Two boys peer over a UNHCR aid tent as newly arrived refugees from Darfur in Sudan, gather at a relocation camp near the border on April 19 in Adre, Chad. - Dan Kitwood/Getty Images
Two boys peer over a UNHCR aid tent as newly arrived refugees from Darfur in Sudan, gather at a relocation camp near the border on April 19 in Adre, Chad. - Dan Kitwood/Getty Images

“The international response does not come close to meeting the scale of the world’s largest man-made humanitarian disaster,” said international human rights lawyer, Yonah Diamond.

“The major powers have largely invested in a sham peace process for 14 months that is going nowhere and serves as a cover for daily mass atrocities on the ground. Only concrete acts of protection and accountability will stem the violence,” he told CNN.

International efforts to broker ceasefires between the Sudanese Armed Forces and the RSF have been unsuccessful.

Diamond said there has also been insufficient coverage of the Sudan war when compared to other global conflicts.
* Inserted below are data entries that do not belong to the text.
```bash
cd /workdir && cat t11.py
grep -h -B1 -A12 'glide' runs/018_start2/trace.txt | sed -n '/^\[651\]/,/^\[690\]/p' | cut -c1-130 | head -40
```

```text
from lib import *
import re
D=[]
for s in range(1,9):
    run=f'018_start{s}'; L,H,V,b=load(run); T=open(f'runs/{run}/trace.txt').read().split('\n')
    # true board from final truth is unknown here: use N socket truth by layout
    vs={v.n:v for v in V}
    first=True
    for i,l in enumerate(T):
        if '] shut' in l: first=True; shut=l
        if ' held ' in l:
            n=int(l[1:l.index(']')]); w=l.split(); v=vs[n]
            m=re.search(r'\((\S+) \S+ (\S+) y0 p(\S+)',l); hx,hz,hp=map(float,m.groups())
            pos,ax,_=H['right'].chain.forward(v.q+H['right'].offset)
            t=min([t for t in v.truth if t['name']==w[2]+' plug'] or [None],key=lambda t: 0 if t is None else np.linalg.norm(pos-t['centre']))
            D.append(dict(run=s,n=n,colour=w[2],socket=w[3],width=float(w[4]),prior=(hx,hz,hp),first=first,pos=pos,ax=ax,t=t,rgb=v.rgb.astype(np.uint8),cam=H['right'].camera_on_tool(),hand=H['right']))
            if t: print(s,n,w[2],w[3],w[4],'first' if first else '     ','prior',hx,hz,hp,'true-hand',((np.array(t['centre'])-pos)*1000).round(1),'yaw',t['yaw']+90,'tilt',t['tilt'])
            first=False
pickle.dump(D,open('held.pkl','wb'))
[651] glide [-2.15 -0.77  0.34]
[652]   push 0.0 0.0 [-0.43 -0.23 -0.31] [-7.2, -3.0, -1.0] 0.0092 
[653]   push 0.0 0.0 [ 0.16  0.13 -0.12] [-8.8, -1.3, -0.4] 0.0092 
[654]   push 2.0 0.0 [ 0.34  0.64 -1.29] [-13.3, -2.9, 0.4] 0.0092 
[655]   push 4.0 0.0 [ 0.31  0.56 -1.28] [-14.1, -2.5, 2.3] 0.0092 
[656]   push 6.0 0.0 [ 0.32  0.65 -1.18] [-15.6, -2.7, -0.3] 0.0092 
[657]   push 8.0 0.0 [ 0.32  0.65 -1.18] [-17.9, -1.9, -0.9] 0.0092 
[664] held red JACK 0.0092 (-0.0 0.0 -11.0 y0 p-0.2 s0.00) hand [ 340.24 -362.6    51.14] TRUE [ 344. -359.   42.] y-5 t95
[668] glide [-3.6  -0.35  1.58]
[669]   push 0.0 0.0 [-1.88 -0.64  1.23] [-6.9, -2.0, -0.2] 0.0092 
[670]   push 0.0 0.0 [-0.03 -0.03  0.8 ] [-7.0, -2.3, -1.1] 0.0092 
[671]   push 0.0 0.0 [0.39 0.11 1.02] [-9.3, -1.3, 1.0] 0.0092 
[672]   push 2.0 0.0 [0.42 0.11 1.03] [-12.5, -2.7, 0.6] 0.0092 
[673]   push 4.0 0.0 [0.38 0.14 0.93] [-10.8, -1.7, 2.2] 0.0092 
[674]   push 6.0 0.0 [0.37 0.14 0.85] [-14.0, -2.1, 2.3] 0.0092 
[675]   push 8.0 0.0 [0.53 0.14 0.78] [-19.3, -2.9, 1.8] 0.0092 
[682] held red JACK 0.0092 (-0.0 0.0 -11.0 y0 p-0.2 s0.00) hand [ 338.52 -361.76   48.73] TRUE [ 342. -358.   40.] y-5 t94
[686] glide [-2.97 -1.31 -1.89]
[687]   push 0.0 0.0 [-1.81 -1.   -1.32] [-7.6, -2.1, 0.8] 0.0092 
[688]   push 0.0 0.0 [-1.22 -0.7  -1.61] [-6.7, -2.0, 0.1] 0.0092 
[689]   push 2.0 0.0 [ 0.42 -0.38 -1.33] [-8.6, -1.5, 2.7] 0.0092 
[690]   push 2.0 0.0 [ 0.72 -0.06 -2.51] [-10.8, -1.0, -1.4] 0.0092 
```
“Every major news outlet has dedicated an ongoing slot to Gaza and Ukraine, with ad hoc coverage for Sudan. There is no reason why a conflict impacting a greater number of civilians, threatening millions with death by starvation and an ongoing genocide do not receive the same attention,” he said.

He noted that this lack of attention hinders humanitarian efforts, pointing out that while Gaza and Ukraine have each received about 30% of their humanitarian response plans, Sudan, where 25 million people urgently need help, has received only about half of that amount.

What will happen next?

As Sudan steers dangerously towards another genocide, the world’s response in the coming months will be crucial in determining the outcome.

“The international community, led by the African Union, must deploy a civilian protection mechanism to protect the millions at risk in El Fasher and elsewhere in Sudan and explicitly threaten the UAE with consequences should it fail to restrain the RSF and continue to supply the militias with heavy weaponry,” Diamond advised.

“The US, the UK, and others have leverage to exert pressure on their ally, the UAE, to end the RSF’s genocidal campaign today. President (Joe) Biden can simply call on the UAE to halt its support for the RSF, which would fall apart without it.”